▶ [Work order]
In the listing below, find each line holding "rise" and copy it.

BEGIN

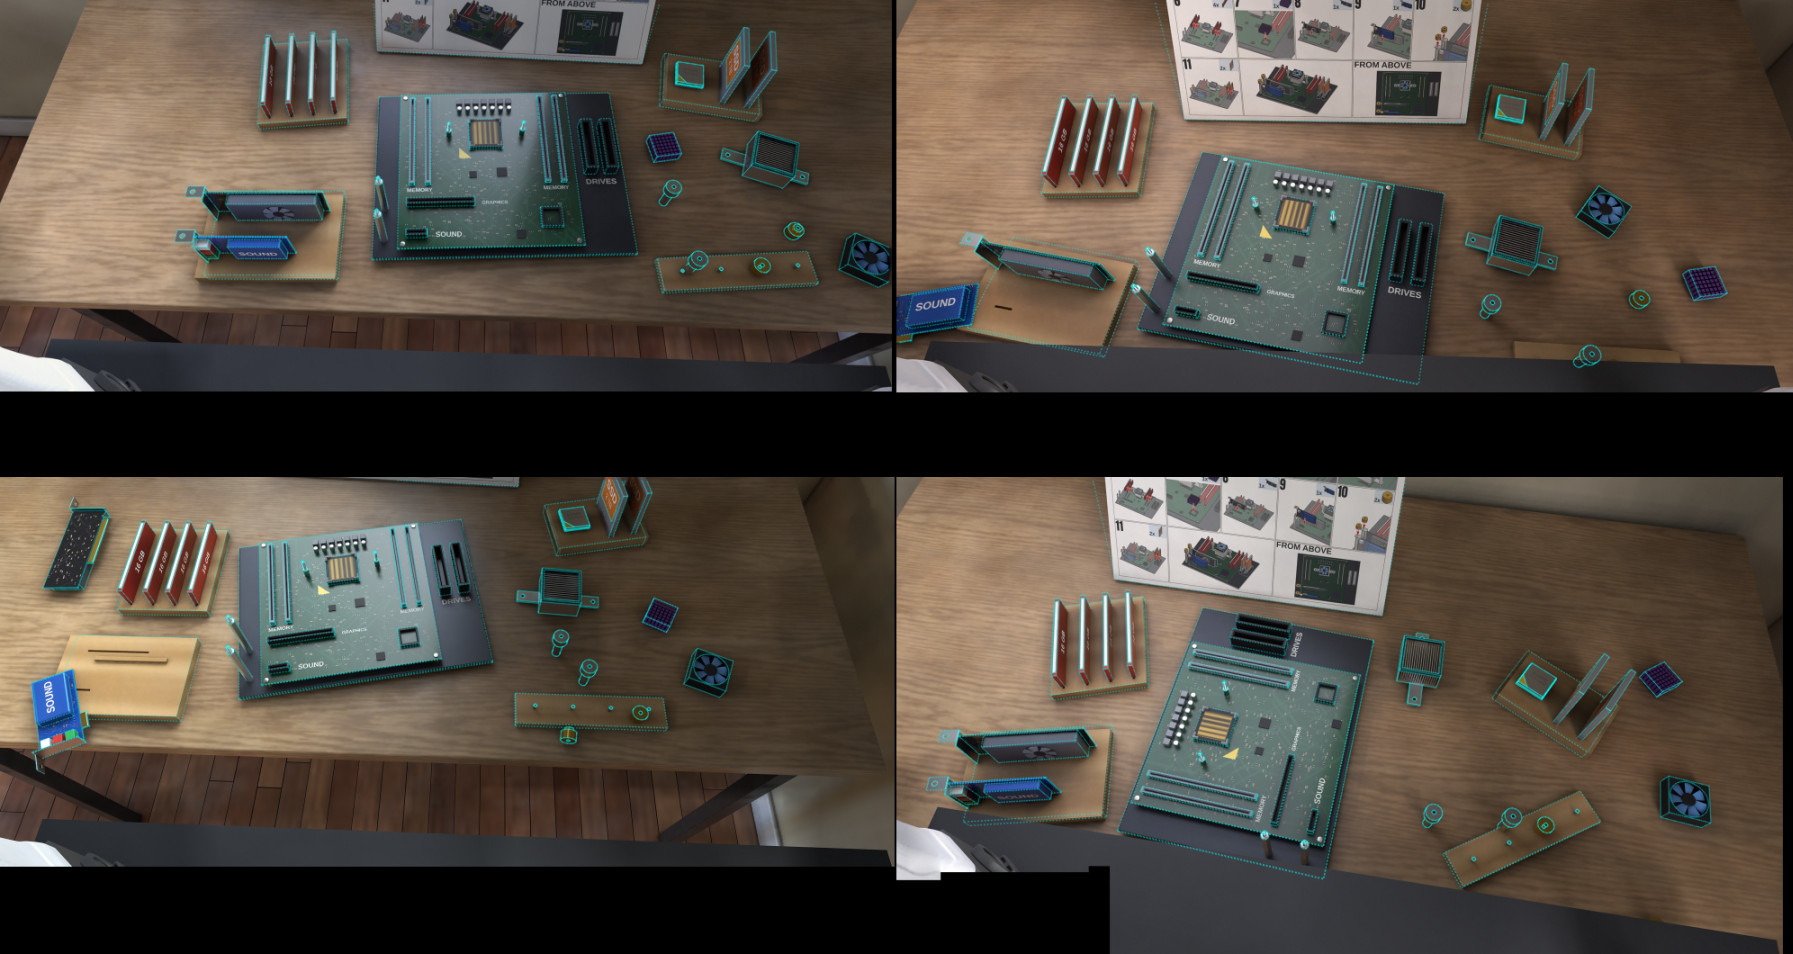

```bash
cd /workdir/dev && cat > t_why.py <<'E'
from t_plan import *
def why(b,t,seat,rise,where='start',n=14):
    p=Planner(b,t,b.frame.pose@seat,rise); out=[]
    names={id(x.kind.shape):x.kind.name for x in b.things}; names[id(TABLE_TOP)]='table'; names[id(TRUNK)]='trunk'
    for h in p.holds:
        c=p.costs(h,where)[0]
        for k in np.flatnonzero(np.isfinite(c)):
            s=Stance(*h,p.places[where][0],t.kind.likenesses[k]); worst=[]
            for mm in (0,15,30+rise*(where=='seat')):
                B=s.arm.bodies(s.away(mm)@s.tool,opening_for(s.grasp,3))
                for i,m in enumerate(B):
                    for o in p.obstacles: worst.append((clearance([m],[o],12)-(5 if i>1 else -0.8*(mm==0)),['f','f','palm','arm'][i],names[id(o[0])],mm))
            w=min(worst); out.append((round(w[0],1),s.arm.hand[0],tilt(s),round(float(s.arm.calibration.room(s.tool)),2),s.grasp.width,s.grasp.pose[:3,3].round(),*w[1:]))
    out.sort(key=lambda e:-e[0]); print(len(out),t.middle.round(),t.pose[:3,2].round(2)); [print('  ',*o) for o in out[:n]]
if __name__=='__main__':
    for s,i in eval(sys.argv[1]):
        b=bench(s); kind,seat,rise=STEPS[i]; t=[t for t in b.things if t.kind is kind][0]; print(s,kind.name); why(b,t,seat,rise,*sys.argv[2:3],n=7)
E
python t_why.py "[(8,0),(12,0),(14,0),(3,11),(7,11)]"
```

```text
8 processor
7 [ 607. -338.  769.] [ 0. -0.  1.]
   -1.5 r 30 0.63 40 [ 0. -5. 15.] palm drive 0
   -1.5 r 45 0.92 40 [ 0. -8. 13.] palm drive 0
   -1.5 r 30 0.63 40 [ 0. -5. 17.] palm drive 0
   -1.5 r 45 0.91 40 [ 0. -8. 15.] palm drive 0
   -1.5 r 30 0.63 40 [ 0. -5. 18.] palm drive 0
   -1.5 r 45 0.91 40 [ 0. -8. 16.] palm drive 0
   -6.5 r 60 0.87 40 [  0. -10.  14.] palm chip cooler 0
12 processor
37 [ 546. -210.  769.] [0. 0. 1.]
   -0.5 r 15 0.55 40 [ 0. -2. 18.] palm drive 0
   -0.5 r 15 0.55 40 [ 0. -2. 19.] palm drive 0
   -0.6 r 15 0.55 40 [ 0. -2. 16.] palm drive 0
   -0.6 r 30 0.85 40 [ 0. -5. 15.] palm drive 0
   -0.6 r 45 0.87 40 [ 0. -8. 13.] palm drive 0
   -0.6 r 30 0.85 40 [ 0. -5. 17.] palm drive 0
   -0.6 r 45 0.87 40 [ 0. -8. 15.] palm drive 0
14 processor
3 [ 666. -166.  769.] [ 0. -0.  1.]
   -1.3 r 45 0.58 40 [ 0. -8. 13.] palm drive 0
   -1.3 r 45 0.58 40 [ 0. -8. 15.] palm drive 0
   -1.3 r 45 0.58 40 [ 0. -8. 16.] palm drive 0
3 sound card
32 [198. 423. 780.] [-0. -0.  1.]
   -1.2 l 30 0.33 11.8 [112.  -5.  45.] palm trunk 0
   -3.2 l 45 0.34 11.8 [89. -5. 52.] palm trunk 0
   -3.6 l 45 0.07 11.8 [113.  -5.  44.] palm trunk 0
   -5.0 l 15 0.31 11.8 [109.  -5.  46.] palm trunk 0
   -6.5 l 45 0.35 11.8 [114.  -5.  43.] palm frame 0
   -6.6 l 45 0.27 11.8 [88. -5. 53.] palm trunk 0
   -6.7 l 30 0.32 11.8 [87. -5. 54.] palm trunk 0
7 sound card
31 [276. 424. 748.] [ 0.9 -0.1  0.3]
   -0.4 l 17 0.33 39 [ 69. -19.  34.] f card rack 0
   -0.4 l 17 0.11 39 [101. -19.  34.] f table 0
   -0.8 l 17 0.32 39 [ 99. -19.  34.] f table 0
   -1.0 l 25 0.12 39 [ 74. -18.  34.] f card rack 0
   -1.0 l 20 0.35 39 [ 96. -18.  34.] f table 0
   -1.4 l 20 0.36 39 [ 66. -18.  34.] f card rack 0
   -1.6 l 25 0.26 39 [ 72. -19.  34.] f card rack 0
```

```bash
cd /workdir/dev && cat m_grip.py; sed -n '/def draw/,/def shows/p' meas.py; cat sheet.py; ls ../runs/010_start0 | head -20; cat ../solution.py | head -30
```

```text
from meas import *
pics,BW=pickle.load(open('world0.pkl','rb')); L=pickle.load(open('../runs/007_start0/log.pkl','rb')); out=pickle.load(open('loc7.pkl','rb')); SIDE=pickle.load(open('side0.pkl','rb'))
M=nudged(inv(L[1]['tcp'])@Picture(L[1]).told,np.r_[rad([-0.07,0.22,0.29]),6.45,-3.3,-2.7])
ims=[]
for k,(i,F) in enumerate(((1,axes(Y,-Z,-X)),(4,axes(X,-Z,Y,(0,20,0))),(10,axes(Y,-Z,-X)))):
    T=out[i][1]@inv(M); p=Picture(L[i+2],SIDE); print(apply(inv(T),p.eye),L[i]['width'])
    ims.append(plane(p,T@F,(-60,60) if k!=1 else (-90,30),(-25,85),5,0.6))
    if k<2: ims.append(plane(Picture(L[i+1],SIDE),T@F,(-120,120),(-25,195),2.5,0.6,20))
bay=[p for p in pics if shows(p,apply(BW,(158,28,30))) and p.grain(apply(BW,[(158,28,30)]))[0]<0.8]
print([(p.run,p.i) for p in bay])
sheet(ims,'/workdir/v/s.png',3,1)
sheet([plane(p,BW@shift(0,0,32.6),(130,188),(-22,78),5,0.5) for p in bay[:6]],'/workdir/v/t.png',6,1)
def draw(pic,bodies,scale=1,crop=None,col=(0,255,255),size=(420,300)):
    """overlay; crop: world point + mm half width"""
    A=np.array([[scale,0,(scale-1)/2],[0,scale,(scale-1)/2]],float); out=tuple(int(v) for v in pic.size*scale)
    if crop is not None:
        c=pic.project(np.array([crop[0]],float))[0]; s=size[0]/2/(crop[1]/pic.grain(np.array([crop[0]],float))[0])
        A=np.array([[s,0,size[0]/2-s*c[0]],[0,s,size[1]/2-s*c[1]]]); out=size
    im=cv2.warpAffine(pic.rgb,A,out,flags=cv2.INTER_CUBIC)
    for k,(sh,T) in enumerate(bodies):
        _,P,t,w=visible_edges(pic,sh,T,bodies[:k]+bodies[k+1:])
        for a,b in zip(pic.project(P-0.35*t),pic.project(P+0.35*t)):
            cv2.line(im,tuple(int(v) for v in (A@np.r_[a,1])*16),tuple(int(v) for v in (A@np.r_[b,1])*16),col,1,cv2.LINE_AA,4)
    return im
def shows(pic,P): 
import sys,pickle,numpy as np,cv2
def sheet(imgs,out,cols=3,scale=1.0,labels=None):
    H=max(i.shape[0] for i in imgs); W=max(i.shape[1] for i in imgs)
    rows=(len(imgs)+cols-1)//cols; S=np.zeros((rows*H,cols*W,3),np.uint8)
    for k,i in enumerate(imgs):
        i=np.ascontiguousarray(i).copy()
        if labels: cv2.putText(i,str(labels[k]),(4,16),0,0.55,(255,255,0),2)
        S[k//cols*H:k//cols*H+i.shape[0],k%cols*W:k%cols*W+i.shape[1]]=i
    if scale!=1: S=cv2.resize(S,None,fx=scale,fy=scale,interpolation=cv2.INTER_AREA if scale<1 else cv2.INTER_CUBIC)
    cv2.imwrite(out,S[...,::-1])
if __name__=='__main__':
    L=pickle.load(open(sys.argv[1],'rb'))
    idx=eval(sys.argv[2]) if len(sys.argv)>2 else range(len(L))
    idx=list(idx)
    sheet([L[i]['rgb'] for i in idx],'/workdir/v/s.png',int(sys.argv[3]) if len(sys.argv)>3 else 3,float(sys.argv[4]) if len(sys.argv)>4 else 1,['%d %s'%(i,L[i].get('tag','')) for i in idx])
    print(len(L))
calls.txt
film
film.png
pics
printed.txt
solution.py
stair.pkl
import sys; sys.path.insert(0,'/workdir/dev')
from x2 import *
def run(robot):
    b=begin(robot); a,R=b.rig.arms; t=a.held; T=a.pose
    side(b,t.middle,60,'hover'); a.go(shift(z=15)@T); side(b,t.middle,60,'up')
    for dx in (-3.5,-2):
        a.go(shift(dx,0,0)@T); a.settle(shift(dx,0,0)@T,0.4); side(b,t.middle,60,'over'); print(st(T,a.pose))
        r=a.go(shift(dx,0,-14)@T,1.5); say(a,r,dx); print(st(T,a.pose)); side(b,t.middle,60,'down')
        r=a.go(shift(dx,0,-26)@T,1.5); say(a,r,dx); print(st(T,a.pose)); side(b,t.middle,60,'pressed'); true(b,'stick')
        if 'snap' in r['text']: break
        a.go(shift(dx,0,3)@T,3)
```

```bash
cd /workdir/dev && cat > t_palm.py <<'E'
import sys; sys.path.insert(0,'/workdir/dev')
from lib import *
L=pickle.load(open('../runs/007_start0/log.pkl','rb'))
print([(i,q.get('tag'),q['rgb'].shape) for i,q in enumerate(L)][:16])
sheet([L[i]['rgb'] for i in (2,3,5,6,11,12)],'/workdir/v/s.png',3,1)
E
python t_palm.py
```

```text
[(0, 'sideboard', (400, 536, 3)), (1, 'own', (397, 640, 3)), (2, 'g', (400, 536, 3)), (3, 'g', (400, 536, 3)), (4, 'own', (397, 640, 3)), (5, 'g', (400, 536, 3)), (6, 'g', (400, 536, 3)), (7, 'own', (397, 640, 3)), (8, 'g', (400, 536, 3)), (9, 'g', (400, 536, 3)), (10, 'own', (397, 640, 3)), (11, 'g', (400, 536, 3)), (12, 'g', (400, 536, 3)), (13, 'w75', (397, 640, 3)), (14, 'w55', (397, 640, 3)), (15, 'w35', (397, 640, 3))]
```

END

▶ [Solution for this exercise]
def why(b,t,seat,rise,where='start',n=14):
    p=Planner(b,t,b.frame.pose@seat,rise); out=[]
            for mm in (0,15,30+rise*(where=='seat')):
        b=bench(s); kind,seat,rise=STEPS[i]; t=[t for t in b.things if t.kind is kind][0]; print(s,kind.name); why(b,t,seat,rise,*sys.argv[2:3],n=7)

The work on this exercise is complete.